Живу, пишу не для похвал;
Но я бы кажется желал
Печальный жребий свой прославить,
Чтоб обо мне, как верный друг,
Напомнил хоть единый звук.
И чье-нибудь он сердце тронет;
И сохраненная судьбой,
Быть может в Лете не потонет
Строфа слогаемая мной;
Быть может (лестная надежда!)
Укажет будущий невежда
На мой прославленный портрет
И молвит: то-то был Поэт!
Прими ж мои благодаренья
Поклонник милых Аонид,
О ты, чья память сохранит
Мои летучие творенья;
Чья благосклонная рука
Потреплет лавры старика! (VI, 49)
Но как непохоже та же тема развита Баратынским, отрекшимся от «школы гармонической точности»! На первый взгляд, у него – смиренные, даже самоуничижительные строки. Но это лишь начальное, хотя, несомненно, и сознательно спровоцированное поэтом впечатление. Стихотворение нужно хотя бы правильно прочесть – и тогда своеобразным сигналом его тона станет старославянская форма окончания одного из слов второй строки: не на земле, а на земли.[216]

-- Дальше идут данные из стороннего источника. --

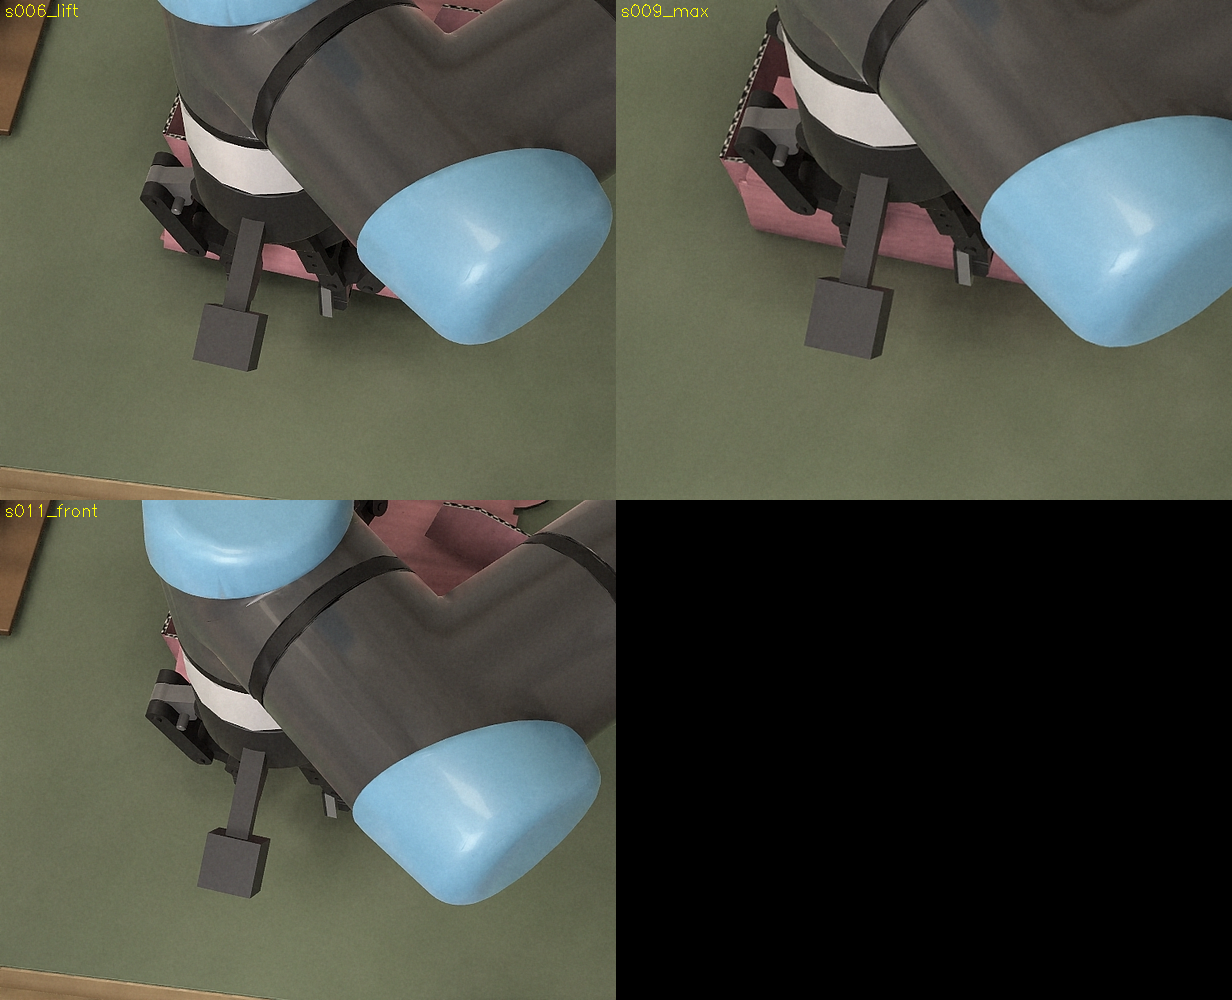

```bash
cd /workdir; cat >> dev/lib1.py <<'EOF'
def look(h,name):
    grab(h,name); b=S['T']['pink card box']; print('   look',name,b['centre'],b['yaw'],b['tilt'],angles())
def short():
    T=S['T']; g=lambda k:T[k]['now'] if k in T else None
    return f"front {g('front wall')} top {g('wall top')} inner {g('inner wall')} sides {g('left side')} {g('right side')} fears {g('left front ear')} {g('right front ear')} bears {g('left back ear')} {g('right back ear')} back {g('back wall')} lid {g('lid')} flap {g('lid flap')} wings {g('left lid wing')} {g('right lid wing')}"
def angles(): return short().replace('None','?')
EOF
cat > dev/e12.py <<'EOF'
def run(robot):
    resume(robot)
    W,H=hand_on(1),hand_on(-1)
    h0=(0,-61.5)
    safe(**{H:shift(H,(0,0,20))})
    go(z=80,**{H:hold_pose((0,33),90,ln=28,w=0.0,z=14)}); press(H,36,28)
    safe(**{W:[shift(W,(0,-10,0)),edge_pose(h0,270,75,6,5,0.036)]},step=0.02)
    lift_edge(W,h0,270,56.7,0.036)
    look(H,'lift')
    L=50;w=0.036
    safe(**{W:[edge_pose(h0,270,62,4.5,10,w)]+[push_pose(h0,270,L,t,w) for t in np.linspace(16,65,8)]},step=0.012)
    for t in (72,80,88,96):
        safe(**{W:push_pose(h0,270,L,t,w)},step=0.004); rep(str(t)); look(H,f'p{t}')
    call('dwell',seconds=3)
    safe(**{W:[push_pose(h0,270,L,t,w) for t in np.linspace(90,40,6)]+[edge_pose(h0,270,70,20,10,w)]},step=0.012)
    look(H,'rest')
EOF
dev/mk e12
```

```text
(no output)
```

А как читать рифмующееся слово второй строки? На письме здесь «мое», но последняя буква может читаться двояко: как е и как ё. По инерции обыденной первой строки обычно и вторую произносят: «Но я живу, и на земли моё», – пренебрегая окончанием предыдущего слова. И получается невозможная для стиха Баратынского стилистическая какофония. Нет, у него – коли «на земли», так непременно «мое», то есть опять же архаическая (а стало быть, отнюдь не обыденная) форма слова, требующая соответствующей рифмы в третьей строке: «бытие» (а ни в коем случае не «бытиё», житьё-бытьё).
Вообще пристрастие Баратынского к рифме с огласовкой на архаическое е вполне очевидно:
Плод яблони со древа упадает:
Закон небес постигнул человек!
Так в дикий смысл порока посвящает
Нас иногда один его намек.[218]
А теперь вновь, уже правильно перечтем первое трехстишие:
Мой дар убог, и голос мой не громок,
Но я живу, и на земли мое
Кому-нибудь любезно бытие (…)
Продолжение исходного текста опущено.